Secreta secretorum (believed by medieval scholars to have been written by Aristotle, but actually a translation of the Arabic Kitab sirr al-asrar).

Spring, of all seasons most gratuitous,
Is fold of untaught flower, is race of water,
Is earth's most multiple, excited daughter.

Philip Larkin, "Spring."



A cold spring:
the violet was flawed on the lawn.
For two weeks or more the trees hesitated;
the little leaves waited,
carefully indicating their characteristics.
Finally a grave green dust
settled over your big and aimless hills.

Elizabeth Bishop, "A Cold Spring."

Nothing is so beautiful as Spring--
When weeds, in wheels, shoot long and lovely and lush;
Thrush's eggs look little low heavens, and thrush
Through the echoing timber does so rinse and wring
The ear, it strikes like lightnings to hear him sing;
The glassy peartree leaves and blooms, they brush
The descending blue; that blue is all in a rush
With richness; the racing lambs too have fair their fling.

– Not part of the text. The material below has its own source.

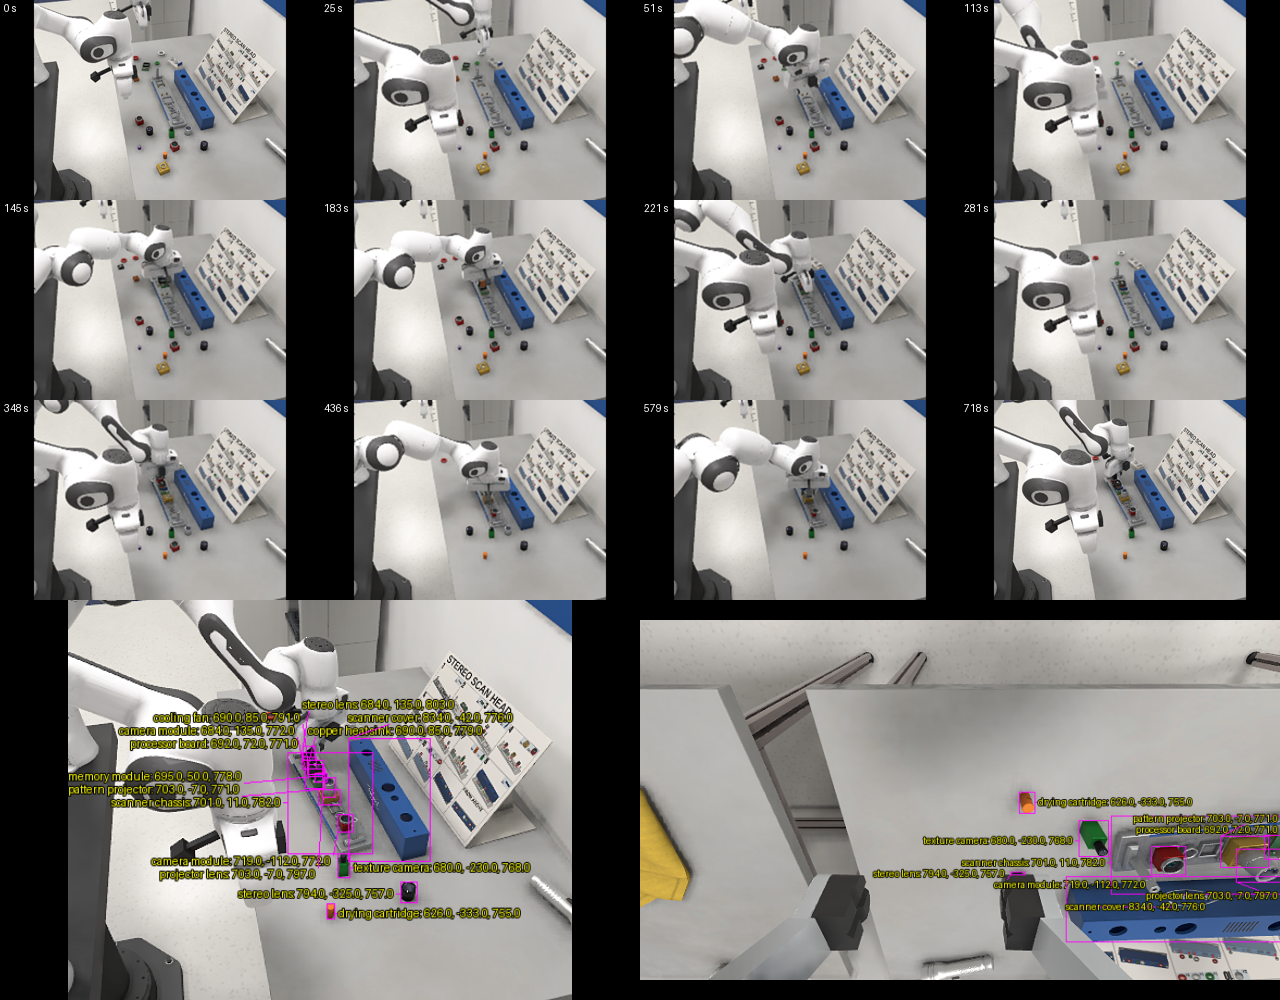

Gerard Manley Hopkins, "Spring."

There is nothing in this world more bitter than spring.

Camper Van Beethoven, "June."

Your storm is over; lady, now appear
Like to the peeping springtime of the year.
Off then with grave clothes; put fresh colours on,
And flow and flame in your vermilion.

Robert Herrick, "Comfort to a Lady Upon the Death of Her Husband."



How many more springs can I hope to see? A sanguine temper would say ten or twelve; let me dare to hope humbly for five or six. That is a great many. Five or six spring-times, welcomed joyously, lovingly watched from the first celandine to the budding of the rose; who shall dare to call it a stinted boon? Five or six times the miracle of earth reclad, the vision of splendour and loveliness which tongue has never yet described, set before my gazing. To think of it is to fear that I ask too much.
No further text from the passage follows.